The crown will be a gold part, and less tooth has to be destroyed/removed for a gold crown than for a porcelain crown. They didn't have to take the margins way down, so they didn't have to cut my gums. This meant no seeping gums and no need for a followup visit to take a final impression.
The final impression is a higher-resolution goo that gets better detail on the mold. You bite down hard on what feels like silly putty. For five minutes. Your jaws get tired, then they come in and pull the stuff out. The doctor examined the mold made of my teeth, pronounced it good, and something amazing and magical happened. The first impression has come back into importance.

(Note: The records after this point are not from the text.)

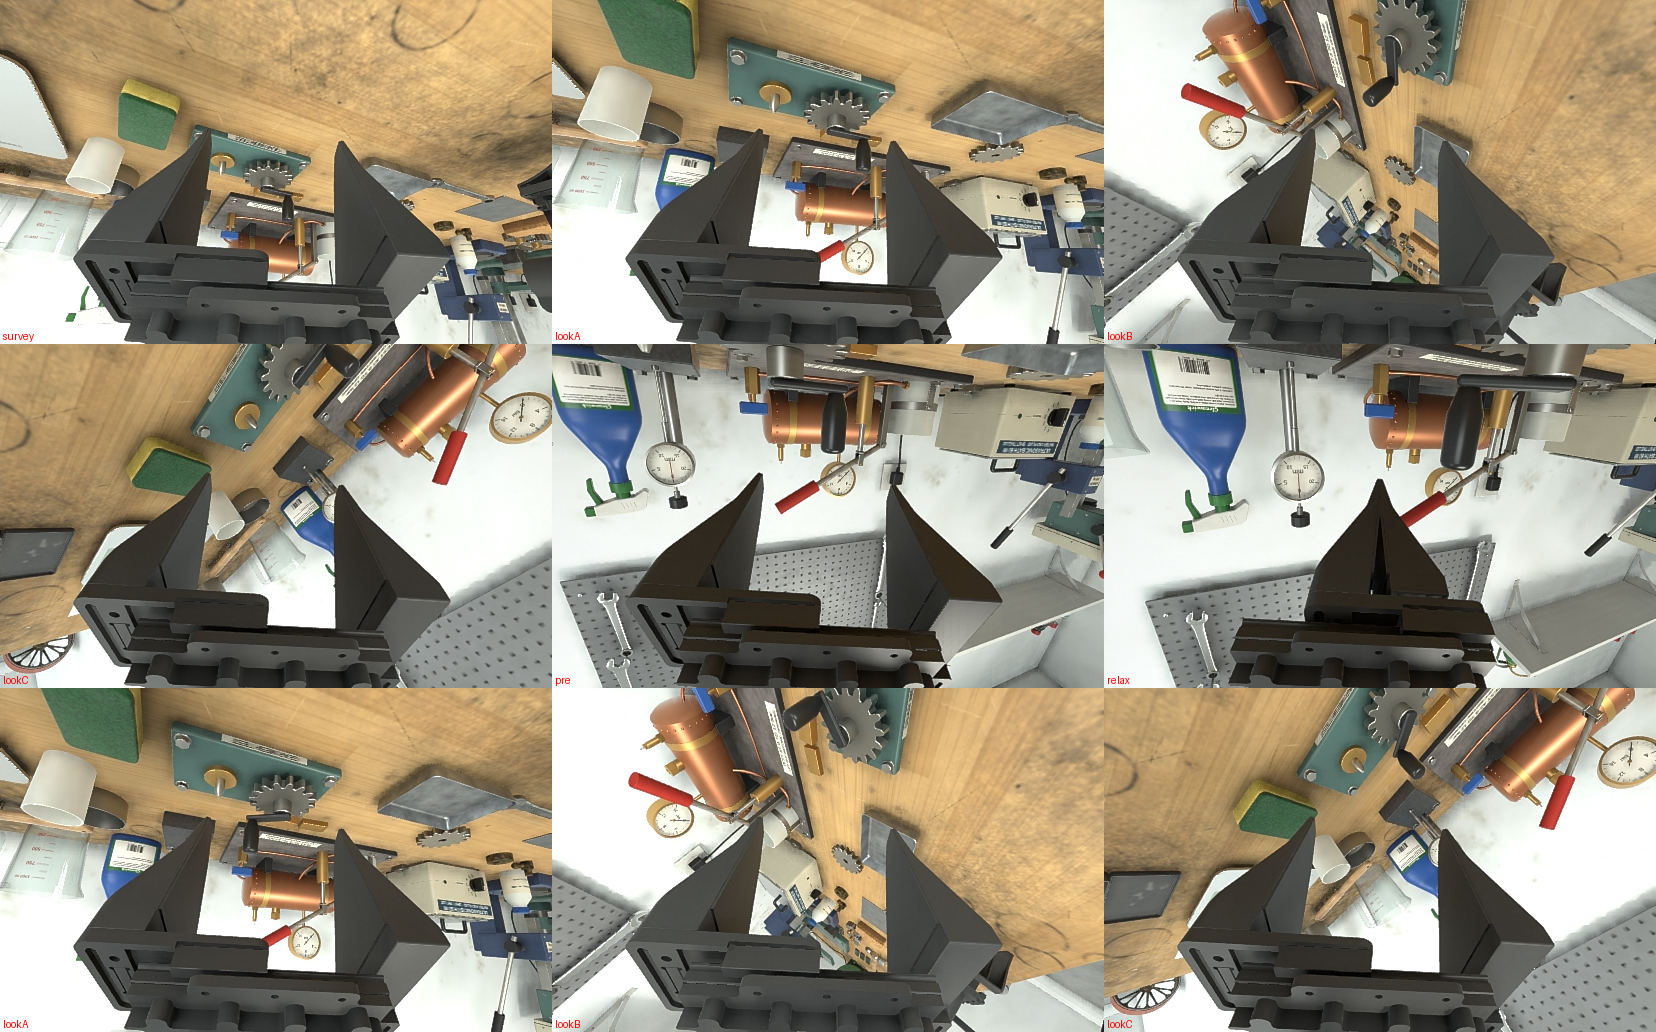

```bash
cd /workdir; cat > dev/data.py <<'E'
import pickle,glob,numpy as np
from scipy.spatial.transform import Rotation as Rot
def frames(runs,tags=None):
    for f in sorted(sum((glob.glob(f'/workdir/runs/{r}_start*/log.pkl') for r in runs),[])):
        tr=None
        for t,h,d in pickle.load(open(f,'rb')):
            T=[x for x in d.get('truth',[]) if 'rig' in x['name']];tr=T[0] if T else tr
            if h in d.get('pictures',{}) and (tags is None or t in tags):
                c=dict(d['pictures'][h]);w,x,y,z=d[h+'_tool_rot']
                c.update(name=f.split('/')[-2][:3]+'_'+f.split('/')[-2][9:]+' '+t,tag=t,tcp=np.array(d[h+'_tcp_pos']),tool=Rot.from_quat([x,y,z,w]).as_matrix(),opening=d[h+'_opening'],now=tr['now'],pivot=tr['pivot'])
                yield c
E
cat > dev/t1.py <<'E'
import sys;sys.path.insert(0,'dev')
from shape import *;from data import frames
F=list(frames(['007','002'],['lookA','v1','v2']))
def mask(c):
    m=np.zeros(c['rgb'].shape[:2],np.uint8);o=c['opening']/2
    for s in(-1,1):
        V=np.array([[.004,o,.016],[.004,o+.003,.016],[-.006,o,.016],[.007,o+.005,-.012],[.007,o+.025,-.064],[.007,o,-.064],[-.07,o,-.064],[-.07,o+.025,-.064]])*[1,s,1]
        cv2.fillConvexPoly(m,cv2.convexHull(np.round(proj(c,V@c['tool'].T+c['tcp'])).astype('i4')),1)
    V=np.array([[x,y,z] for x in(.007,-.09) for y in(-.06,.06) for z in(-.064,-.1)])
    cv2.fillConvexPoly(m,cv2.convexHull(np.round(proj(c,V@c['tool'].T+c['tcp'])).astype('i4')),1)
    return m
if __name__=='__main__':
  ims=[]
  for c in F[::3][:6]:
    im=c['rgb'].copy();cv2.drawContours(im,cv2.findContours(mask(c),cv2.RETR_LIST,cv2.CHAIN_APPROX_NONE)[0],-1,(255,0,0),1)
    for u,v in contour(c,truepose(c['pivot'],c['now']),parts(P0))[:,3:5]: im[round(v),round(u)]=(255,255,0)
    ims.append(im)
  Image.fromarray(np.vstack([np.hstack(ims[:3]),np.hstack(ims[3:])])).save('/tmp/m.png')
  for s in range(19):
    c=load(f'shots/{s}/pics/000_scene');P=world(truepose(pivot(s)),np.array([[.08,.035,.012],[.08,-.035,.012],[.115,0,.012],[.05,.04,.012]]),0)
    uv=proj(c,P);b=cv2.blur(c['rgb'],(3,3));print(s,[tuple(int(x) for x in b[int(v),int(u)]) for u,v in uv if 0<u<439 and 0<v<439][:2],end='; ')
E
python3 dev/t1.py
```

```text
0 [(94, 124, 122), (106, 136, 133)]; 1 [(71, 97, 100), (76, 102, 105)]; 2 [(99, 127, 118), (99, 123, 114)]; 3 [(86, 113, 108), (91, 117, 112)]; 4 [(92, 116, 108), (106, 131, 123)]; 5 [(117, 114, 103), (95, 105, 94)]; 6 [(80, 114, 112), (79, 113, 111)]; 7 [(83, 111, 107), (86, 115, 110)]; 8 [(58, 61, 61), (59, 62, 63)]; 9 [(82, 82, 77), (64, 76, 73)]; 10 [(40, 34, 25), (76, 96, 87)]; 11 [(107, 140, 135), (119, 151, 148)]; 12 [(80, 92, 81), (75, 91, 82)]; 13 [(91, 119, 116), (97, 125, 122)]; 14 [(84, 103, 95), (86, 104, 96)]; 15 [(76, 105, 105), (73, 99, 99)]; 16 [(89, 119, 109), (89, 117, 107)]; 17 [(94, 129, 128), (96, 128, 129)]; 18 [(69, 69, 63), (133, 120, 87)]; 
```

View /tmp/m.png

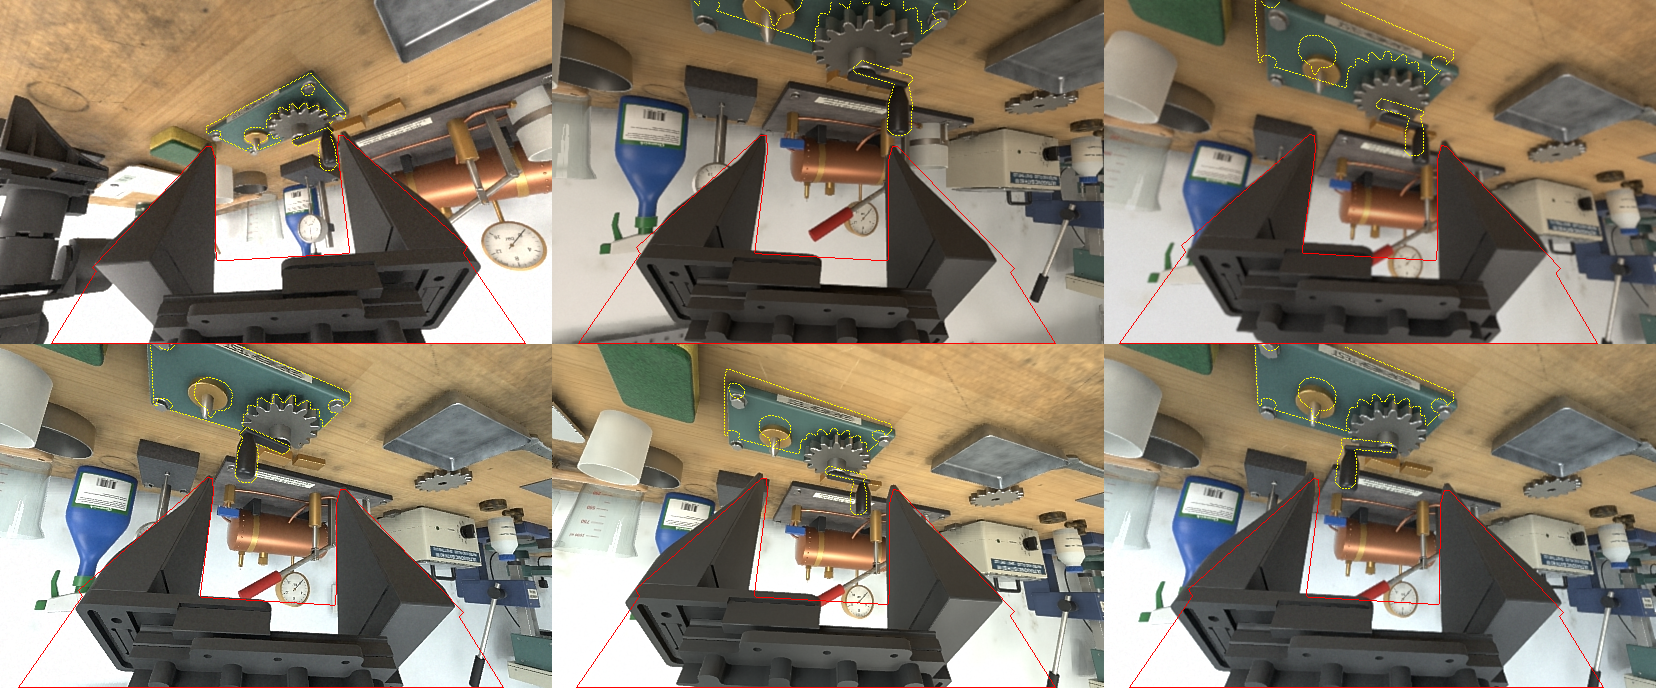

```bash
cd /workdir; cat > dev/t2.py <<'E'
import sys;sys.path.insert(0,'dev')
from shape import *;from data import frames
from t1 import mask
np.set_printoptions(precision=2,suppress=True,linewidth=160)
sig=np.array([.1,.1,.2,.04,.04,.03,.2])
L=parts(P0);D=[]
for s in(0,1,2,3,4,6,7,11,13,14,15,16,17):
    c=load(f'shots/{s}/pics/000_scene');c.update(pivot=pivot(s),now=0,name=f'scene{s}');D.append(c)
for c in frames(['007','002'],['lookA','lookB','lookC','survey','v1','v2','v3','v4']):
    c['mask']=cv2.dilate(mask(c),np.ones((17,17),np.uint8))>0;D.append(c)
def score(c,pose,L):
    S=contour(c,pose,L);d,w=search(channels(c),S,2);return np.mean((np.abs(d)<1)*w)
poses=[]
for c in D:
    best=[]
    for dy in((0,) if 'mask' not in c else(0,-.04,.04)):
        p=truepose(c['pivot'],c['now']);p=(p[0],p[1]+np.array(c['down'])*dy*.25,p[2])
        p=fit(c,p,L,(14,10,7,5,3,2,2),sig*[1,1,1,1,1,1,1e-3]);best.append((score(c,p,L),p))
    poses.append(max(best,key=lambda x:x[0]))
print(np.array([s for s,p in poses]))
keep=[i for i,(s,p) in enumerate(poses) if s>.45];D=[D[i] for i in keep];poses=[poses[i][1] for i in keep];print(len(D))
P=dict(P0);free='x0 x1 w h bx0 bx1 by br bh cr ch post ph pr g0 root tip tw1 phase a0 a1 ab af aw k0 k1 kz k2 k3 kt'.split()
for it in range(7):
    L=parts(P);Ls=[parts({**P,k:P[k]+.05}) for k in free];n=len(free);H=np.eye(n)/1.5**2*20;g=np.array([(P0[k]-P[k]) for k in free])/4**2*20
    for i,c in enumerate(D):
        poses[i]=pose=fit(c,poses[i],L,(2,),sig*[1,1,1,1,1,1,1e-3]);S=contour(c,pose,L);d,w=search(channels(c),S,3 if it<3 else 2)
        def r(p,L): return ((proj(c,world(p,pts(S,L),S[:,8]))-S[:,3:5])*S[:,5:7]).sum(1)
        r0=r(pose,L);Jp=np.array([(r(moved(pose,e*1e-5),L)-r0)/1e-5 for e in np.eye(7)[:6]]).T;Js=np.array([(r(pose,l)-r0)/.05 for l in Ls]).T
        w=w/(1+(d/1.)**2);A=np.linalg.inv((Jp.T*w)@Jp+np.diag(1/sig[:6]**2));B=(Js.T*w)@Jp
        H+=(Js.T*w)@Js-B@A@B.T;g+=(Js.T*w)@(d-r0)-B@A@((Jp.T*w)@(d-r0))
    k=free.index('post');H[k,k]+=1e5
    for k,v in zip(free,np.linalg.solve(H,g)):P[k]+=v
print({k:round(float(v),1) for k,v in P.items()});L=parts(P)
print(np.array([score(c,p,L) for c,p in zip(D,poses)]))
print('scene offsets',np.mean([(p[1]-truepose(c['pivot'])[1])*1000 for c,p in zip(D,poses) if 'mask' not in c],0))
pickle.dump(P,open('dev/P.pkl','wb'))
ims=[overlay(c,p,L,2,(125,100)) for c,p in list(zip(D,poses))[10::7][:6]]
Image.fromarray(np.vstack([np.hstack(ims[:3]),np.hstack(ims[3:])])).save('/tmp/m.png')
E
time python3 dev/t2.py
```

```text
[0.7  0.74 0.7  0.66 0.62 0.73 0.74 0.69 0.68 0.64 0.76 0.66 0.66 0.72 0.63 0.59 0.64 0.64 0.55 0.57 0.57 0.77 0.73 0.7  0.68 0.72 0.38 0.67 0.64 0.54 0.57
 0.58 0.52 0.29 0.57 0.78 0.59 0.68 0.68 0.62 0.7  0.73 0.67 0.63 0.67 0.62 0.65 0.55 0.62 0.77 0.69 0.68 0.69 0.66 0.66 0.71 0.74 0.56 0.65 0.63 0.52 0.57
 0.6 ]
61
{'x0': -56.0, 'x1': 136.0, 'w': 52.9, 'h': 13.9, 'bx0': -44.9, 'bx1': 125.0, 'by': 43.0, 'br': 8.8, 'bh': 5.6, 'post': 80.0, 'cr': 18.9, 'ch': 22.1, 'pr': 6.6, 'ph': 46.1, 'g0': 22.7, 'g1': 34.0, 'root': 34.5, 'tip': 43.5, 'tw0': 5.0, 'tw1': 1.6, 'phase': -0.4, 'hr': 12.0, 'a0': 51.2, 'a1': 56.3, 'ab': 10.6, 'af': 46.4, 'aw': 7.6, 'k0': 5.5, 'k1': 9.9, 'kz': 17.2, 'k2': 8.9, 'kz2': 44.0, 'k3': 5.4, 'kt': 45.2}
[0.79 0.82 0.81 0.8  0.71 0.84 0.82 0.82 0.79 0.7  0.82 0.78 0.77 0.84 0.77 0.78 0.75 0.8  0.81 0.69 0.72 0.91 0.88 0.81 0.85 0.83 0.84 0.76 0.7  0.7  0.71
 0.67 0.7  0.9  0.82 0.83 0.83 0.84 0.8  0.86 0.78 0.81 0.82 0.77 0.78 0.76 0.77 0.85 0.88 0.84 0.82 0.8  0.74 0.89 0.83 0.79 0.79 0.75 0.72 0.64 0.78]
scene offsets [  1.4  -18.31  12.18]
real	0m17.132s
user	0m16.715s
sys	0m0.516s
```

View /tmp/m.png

The assistant squeezed some tooth-colored paste out of an applicator syringe into the hole my tooth made in the first-impression mold. The mold was then put back into my mouth and I bit down on it. The paste was soon-to-be-solid temporary crown plastic material, and it was formed perfectly to what was left of my tooth by this procedure. The plastic set up, and the mold was removed. Excess plastic was picked out by the fingers and metal picks of the dentist's assistant. She then removed from my mouth and ground the excess plastic off the temporary crown (for this is what had just been made). She had me tap-tap my teeth together and listened, then put the crown on the tooth with no glue. The sound was different. Tap-tap on some marking paper, and then she pulled the crown off. A bit was ground off the crown, and she put it back on the tooth stub. Better. Some temporary adhesive was applied and the crown was glued onto the tooth.
They gave me a do-it-yourself kit to reglue the crown on in case it comes loose. They set up another appointment, I made another head call, and I went to work.
I had taken ibuprofen before I went, and it wore off while I was at work. I took more. The worst pain is where the needles were poked into the gums for the anaesthesia, and there is a general soreness on that tooth as well as the teeth that were pushing for an hour against the mouth holder-opener thing that kept my mouth open. These are very slight pains, compared to a proper toothache.
The scary part, and the painful part: none. I trust these people after having dealt with them several times now, and they didn't let me down. There were a few "pinchy" moments but nothing that actually hurt.